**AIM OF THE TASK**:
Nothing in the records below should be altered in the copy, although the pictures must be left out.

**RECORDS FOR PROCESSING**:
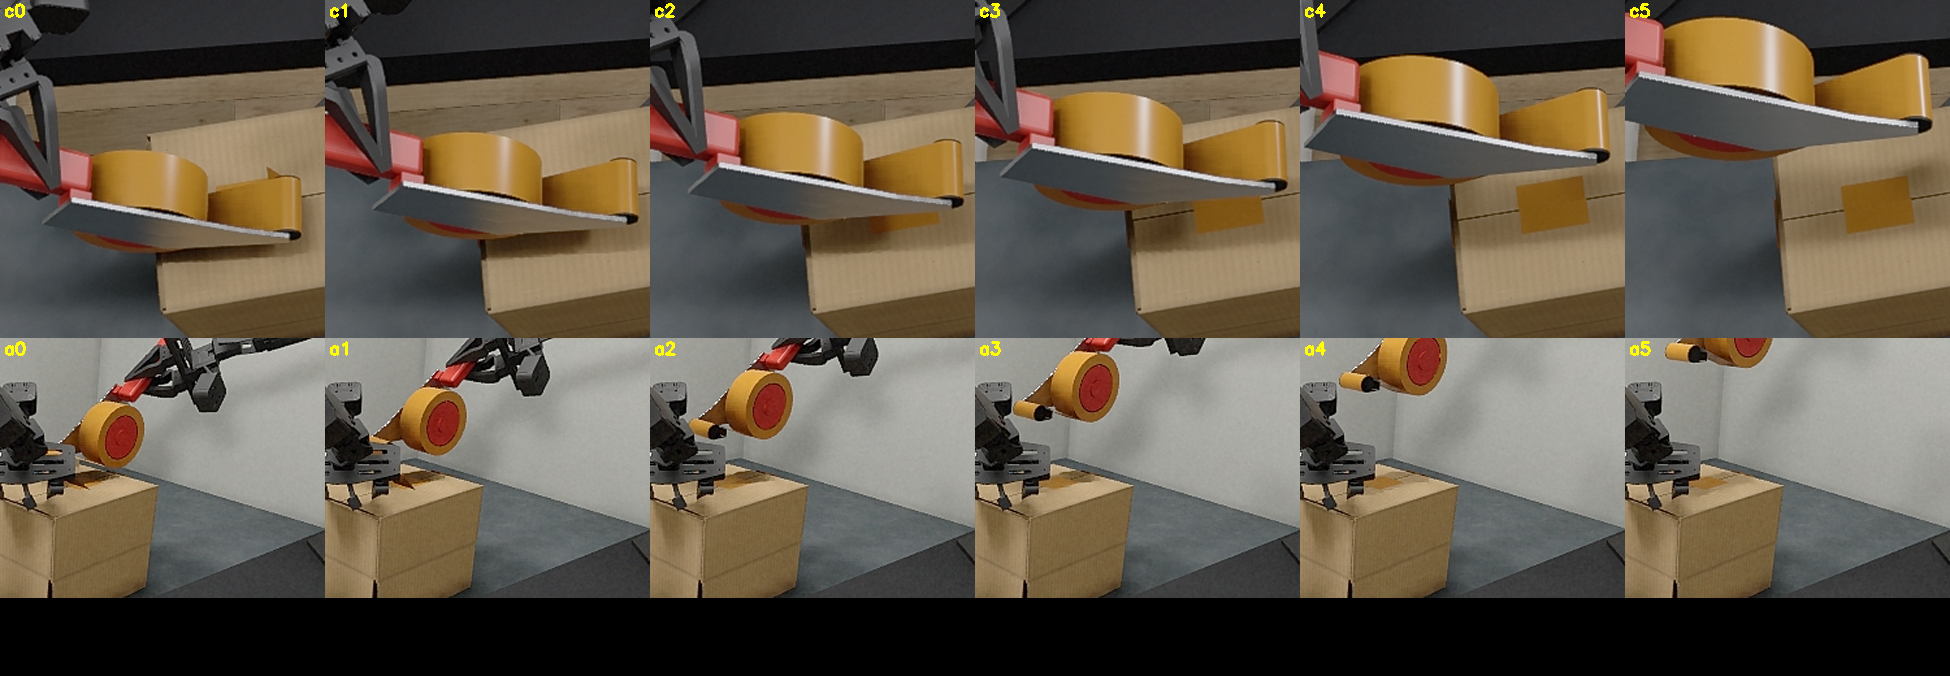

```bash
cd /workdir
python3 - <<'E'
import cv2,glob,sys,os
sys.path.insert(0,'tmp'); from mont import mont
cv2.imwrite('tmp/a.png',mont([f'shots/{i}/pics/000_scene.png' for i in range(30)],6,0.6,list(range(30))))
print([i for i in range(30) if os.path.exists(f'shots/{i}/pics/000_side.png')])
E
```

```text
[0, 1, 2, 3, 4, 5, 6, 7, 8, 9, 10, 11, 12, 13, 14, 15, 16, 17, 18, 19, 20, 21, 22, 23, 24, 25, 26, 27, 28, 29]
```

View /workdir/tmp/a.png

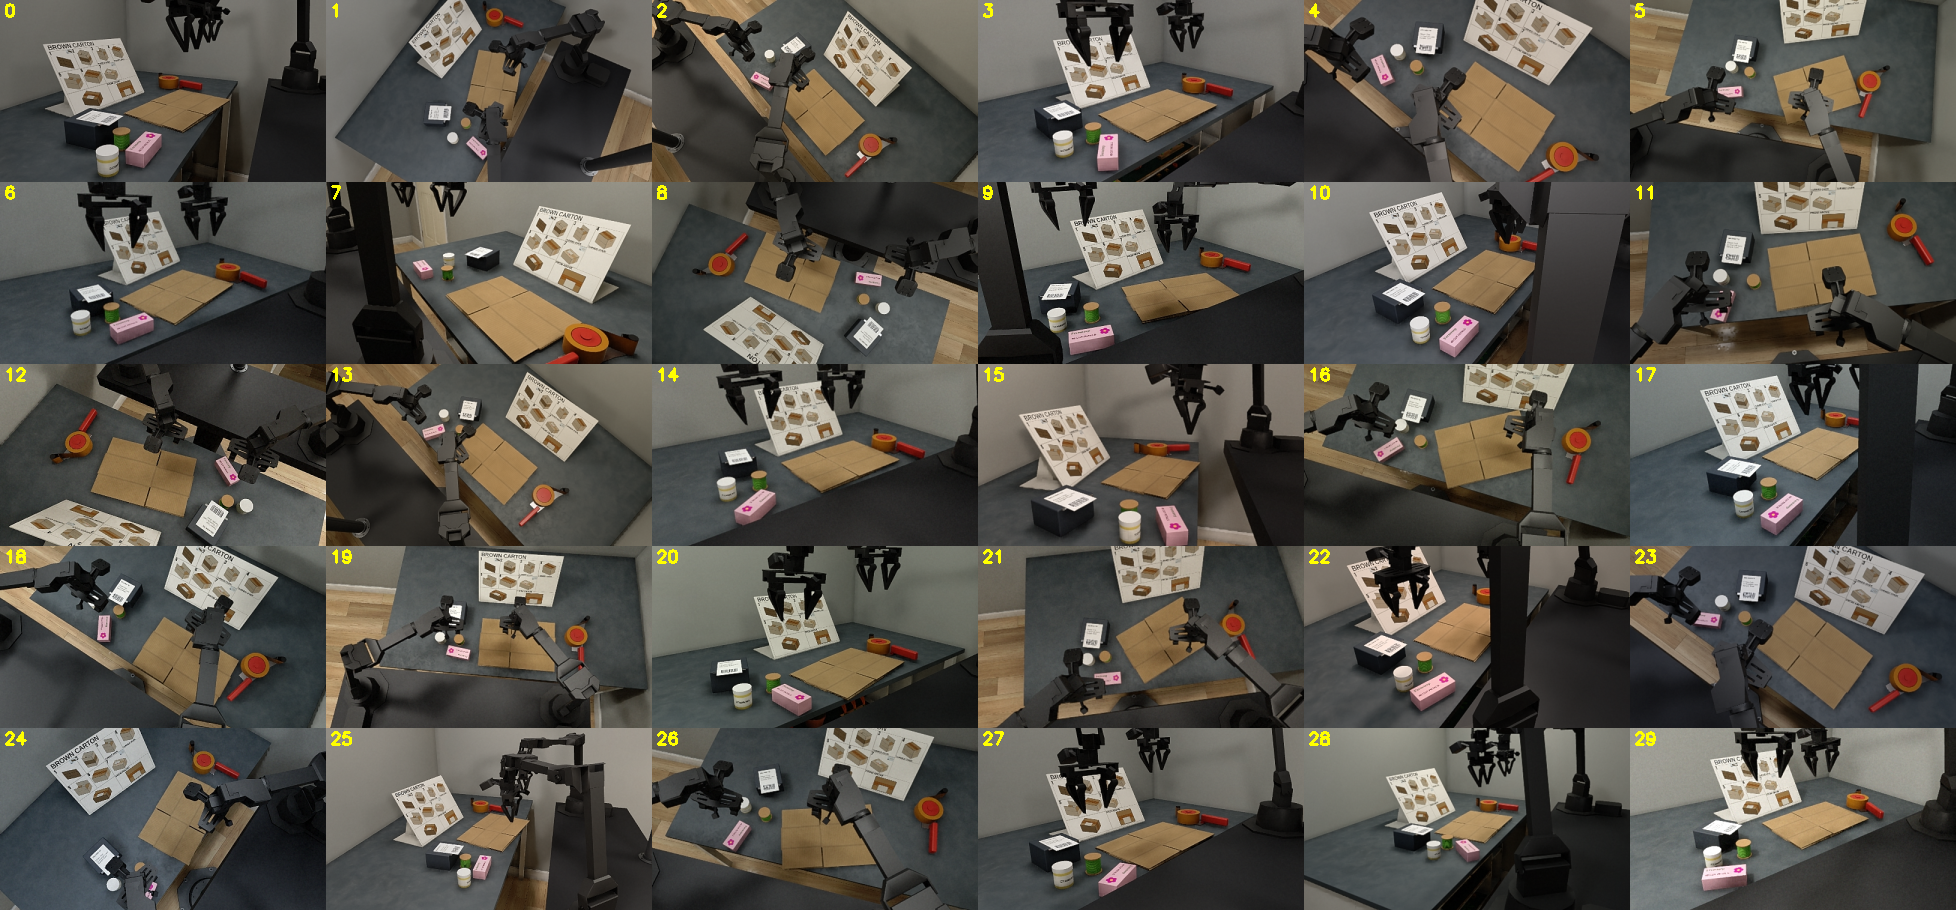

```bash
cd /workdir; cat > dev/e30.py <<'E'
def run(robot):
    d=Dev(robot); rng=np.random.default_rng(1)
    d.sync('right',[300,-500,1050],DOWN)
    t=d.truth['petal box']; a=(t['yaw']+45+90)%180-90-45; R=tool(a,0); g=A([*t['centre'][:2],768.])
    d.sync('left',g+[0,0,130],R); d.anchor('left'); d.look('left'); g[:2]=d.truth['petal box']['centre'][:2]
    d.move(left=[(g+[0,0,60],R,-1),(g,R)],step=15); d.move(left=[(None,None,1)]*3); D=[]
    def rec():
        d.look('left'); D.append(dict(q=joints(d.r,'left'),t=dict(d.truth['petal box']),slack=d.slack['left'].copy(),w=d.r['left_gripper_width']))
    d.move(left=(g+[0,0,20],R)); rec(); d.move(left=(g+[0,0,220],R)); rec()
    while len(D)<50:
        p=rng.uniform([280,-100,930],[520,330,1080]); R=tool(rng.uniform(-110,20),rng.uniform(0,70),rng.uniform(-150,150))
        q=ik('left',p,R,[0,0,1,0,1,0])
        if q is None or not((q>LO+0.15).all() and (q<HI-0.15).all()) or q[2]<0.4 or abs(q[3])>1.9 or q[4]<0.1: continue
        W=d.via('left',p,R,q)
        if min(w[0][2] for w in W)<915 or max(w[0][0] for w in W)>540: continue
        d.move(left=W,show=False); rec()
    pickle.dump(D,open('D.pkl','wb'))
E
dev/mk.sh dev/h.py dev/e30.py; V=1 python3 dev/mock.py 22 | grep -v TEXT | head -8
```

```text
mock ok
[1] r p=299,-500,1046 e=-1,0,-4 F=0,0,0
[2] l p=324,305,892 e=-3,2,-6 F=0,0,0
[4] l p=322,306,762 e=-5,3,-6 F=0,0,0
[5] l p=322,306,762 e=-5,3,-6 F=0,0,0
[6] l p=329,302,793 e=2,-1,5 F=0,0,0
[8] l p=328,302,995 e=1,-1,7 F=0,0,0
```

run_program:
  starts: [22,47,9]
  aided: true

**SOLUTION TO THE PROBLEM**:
```bash
cd /workdir
python3 - <<'E'
import cv2,glob,sys,os
sys.path.insert(0,'tmp'); from mont import mont
cv2.imwrite('tmp/a.png',mont([f'shots/{i}/pics/000_scene.png' for i in range(30)],6,0.6,list(range(30))))
print([i for i in range(30) if os.path.exists(f'shots/{i}/pics/000_side.png')])
E
```

```text
[0, 1, 2, 3, 4, 5, 6, 7, 8, 9, 10, 11, 12, 13, 14, 15, 16, 17, 18, 19, 20, 21, 22, 23, 24, 25, 26, 27, 28, 29]
```

View /workdir/tmp/a.png


```bash
cd /workdir; cat > dev/e30.py <<'E'
def run(robot):
    d=Dev(robot); rng=np.random.default_rng(1)
    d.sync('right',[300,-500,1050],DOWN)
    t=d.truth['petal box']; a=(t['yaw']+45+90)%180-90-45; R=tool(a,0); g=A([*t['centre'][:2],768.])
    d.sync('left',g+[0,0,130],R); d.anchor('left'); d.look('left'); g[:2]=d.truth['petal box']['centre'][:2]
    d.move(left=[(g+[0,0,60],R,-1),(g,R)],step=15); d.move(left=[(None,None,1)]*3); D=[]
    def rec():
        d.look('left'); D.append(dict(q=joints(d.r,'left'),t=dict(d.truth['petal box']),slack=d.slack['left'].copy(),w=d.r['left_gripper_width']))
    d.move(left=(g+[0,0,20],R)); rec(); d.move(left=(g+[0,0,220],R)); rec()
    while len(D)<50:
        p=rng.uniform([280,-100,930],[520,330,1080]); R=tool(rng.uniform(-110,20),rng.uniform(0,70),rng.uniform(-150,150))
        q=ik('left',p,R,[0,0,1,0,1,0])
        if q is None or not((q>LO+0.15).all() and (q<HI-0.15).all()) or q[2]<0.4 or abs(q[3])>1.9 or q[4]<0.1: continue
        W=d.via('left',p,R,q)
        if min(w[0][2] for w in W)<915 or max(w[0][0] for w in W)>540: continue
        d.move(left=W,show=False); rec()
    pickle.dump(D,open('D.pkl','wb'))
E
dev/mk.sh dev/h.py dev/e30.py; V=1 python3 dev/mock.py 22 | grep -v TEXT | head -8
```

```text
mock ok
[1] r p=299,-500,1046 e=-1,0,-4 F=0,0,0
[2] l p=324,305,892 e=-3,2,-6 F=0,0,0
[4] l p=322,306,762 e=-5,3,-6 F=0,0,0
[5] l p=322,306,762 e=-5,3,-6 F=0,0,0
[6] l p=329,302,793 e=2,-1,5 F=0,0,0
[8] l p=328,302,995 e=1,-1,7 F=0,0,0
```

run_program:
  starts: [22,47,9]
  aided: true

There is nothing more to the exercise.